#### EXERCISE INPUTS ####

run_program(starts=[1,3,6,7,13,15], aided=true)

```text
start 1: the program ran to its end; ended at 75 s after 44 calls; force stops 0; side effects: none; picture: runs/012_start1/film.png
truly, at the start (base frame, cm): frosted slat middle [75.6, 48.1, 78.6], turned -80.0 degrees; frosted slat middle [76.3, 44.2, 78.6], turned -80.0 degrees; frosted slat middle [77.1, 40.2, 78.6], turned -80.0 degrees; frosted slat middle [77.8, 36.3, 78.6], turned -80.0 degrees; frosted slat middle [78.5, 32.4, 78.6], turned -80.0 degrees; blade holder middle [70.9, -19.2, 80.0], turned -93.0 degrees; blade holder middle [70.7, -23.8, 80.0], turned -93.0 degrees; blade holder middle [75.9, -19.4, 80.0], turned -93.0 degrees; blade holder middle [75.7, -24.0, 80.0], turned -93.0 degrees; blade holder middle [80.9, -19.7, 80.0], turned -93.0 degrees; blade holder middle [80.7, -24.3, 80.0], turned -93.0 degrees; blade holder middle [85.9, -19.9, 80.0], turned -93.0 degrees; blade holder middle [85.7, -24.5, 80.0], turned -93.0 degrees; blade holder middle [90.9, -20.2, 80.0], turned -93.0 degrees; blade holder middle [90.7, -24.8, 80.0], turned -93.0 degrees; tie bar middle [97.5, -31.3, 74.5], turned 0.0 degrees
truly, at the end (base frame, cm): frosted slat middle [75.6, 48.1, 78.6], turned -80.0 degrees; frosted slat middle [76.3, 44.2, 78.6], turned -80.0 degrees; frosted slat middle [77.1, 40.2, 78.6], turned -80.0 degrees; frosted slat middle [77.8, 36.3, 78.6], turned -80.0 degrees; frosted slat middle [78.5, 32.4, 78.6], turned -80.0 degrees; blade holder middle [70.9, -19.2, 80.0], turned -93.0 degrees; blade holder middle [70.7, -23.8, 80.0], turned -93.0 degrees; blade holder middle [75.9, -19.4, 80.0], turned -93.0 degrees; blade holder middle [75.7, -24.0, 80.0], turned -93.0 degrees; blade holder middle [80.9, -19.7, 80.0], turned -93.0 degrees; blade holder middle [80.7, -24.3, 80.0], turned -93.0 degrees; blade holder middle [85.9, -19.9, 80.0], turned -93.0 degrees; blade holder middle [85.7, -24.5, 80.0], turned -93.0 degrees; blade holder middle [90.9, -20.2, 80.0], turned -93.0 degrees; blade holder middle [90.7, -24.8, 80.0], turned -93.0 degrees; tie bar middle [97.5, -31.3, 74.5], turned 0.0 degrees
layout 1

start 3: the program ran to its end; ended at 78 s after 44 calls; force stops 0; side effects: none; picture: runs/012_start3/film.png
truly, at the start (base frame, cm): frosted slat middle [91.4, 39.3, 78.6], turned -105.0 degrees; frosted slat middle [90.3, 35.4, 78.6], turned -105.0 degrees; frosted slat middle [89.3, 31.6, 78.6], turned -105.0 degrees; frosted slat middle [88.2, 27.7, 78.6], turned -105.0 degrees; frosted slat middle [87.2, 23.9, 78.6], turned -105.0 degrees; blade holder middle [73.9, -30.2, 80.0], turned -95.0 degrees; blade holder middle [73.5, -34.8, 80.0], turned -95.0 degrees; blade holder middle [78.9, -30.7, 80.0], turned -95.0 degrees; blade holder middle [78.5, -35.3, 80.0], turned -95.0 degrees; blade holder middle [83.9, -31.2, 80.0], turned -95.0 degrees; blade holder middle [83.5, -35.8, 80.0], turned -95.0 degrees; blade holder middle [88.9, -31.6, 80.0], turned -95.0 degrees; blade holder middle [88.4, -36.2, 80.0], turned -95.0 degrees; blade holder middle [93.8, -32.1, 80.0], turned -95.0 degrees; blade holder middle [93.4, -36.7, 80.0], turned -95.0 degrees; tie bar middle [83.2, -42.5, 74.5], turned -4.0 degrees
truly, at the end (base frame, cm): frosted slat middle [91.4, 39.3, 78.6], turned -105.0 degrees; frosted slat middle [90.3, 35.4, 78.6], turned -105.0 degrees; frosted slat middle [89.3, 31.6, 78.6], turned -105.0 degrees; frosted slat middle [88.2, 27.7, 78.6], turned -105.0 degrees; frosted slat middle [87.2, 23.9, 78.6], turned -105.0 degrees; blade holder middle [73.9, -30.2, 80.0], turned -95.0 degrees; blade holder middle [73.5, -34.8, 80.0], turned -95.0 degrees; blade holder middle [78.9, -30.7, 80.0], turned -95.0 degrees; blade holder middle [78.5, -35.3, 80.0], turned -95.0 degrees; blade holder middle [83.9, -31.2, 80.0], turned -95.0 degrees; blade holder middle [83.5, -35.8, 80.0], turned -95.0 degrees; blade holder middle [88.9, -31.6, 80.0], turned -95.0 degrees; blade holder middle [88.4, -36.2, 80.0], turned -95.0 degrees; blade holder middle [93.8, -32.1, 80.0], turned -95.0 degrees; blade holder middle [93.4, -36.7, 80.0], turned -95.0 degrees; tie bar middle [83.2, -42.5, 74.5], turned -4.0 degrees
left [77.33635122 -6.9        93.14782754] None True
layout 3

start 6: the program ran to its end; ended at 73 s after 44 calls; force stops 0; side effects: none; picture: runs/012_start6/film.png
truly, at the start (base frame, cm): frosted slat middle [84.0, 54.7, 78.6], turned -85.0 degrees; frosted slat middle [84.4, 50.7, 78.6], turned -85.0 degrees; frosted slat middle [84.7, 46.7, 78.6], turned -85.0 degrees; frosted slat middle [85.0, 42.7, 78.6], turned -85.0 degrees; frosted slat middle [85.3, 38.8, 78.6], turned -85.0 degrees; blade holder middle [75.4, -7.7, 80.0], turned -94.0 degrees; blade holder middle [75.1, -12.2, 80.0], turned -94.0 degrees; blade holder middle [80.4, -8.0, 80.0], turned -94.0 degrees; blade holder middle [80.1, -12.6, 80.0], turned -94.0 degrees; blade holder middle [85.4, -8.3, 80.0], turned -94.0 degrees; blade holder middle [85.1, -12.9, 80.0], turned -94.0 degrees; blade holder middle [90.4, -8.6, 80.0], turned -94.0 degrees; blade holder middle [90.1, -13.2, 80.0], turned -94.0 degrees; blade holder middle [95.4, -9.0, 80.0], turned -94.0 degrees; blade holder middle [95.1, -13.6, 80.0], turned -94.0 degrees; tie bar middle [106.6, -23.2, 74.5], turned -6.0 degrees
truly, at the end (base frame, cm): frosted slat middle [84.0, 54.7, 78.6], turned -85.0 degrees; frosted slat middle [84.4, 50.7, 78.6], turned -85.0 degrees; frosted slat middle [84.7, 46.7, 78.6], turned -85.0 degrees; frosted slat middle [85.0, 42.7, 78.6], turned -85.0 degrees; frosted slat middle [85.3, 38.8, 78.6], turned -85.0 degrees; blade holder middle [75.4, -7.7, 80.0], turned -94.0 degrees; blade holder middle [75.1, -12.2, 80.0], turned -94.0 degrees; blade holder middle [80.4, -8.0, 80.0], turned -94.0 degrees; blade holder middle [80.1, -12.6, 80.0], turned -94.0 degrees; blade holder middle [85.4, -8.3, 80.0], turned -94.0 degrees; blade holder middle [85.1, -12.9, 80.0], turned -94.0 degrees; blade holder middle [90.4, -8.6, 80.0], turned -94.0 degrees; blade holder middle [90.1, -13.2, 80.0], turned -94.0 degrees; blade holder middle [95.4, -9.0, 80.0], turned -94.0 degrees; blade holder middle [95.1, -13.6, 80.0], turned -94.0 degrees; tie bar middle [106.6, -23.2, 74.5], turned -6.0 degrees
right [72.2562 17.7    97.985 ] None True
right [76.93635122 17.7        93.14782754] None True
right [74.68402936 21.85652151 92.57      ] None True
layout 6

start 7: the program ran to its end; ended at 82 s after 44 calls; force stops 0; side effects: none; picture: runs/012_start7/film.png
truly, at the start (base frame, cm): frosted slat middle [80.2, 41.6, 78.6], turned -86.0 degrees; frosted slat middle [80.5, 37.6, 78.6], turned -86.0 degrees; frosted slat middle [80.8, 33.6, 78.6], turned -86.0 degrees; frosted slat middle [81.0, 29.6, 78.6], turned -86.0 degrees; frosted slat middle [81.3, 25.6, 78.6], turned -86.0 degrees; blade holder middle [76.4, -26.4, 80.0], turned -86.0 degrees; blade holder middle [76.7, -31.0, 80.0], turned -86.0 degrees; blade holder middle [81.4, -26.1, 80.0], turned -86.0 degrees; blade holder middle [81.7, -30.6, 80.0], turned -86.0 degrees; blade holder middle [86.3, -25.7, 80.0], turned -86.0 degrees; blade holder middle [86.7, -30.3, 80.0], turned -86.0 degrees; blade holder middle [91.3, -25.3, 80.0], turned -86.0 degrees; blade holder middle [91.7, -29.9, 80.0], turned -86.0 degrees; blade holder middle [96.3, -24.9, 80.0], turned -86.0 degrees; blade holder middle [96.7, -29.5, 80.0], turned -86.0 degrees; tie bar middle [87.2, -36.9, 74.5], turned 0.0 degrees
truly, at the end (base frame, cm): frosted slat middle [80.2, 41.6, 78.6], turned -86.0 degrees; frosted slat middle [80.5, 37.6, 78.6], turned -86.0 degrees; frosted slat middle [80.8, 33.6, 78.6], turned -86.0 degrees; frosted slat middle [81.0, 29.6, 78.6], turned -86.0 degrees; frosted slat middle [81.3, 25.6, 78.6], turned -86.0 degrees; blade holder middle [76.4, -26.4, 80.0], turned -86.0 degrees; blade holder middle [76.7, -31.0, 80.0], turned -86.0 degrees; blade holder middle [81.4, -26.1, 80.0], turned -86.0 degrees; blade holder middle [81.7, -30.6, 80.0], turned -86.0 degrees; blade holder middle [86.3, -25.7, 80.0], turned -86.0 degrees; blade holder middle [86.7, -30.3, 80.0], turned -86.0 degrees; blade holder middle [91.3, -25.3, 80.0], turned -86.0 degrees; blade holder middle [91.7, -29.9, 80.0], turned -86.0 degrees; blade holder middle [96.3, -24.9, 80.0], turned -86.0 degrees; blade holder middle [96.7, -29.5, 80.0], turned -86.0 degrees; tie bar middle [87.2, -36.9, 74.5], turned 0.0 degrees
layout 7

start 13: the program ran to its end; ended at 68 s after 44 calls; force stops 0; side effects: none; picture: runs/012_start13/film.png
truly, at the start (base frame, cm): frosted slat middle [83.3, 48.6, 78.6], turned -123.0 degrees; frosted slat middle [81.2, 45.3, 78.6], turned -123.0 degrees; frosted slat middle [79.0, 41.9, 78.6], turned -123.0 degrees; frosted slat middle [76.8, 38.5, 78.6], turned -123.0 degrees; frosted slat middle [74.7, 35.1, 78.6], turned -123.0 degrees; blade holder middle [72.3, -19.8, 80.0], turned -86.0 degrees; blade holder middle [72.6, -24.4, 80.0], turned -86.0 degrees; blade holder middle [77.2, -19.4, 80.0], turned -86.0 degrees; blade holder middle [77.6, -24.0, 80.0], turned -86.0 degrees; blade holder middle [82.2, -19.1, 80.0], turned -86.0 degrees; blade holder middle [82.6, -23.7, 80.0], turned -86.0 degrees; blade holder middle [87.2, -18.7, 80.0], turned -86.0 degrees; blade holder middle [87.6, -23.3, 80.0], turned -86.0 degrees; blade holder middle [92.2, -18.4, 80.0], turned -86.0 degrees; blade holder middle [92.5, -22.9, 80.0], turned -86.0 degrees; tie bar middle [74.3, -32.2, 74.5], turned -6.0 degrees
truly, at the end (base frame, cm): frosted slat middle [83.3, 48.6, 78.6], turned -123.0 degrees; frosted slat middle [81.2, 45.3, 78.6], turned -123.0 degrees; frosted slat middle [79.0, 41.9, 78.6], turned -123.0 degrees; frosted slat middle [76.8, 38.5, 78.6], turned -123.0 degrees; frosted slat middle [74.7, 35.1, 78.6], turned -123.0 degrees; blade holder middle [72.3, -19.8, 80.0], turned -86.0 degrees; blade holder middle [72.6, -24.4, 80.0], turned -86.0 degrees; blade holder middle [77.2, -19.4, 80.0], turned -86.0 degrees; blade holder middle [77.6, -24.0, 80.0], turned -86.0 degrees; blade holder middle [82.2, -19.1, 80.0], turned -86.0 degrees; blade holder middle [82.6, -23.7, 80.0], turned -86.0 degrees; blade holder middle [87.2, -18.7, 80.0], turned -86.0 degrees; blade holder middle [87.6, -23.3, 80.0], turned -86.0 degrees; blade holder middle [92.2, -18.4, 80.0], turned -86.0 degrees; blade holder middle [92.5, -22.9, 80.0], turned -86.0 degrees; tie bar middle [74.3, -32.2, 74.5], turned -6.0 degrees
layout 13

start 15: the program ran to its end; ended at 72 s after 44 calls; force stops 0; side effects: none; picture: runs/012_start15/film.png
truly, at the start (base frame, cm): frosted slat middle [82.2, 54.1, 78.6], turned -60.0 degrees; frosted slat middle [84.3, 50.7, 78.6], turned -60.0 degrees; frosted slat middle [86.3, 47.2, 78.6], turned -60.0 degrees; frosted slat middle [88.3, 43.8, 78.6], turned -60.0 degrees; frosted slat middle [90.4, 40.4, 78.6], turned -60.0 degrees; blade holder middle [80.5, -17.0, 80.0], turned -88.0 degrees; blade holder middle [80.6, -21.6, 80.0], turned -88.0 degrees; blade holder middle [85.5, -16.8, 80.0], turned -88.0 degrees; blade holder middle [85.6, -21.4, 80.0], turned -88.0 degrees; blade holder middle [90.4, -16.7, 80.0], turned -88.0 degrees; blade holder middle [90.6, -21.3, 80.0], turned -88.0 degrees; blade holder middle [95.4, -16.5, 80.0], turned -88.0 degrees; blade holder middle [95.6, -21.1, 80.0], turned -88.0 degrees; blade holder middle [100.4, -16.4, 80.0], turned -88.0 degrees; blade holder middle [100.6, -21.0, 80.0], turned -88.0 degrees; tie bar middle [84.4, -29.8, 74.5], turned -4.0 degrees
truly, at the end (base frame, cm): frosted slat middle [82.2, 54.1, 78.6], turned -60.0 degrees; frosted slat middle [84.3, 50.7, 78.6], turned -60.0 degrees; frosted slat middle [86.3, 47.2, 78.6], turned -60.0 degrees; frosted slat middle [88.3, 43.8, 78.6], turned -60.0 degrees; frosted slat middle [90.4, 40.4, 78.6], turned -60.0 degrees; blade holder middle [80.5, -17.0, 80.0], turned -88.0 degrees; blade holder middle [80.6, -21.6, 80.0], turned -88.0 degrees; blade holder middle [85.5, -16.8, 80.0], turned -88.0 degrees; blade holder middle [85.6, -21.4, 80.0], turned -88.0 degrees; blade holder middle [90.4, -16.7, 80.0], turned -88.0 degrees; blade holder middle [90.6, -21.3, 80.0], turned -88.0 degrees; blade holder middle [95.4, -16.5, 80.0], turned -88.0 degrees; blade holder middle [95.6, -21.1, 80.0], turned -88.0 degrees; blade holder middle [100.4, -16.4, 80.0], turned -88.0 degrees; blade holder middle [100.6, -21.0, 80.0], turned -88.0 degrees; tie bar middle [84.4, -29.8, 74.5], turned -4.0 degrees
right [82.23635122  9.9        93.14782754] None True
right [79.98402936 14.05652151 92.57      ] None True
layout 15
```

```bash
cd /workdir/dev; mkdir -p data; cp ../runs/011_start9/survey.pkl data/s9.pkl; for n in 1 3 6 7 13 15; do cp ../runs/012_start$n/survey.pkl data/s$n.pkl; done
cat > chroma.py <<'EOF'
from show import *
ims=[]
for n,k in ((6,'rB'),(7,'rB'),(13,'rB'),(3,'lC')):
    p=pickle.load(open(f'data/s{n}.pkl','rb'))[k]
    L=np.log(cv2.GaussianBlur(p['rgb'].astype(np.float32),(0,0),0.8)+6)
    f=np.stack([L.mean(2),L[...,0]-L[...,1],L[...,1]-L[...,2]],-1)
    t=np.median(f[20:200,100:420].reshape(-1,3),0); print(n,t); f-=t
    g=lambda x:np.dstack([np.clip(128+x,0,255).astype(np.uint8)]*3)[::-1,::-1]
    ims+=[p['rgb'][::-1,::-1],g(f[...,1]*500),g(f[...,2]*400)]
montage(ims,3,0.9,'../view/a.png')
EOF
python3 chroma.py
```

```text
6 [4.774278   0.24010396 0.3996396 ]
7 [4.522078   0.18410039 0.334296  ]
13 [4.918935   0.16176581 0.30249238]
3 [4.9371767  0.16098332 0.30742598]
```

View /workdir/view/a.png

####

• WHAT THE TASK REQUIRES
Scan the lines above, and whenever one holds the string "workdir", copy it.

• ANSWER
cd /workdir/dev; mkdir -p data; cp ../runs/011_start9/survey.pkl data/s9.pkl; for n in 1 3 6 7 13 15; do cp ../runs/012_start$n/survey.pkl data/s$n.pkl; done
View /workdir/view/a.png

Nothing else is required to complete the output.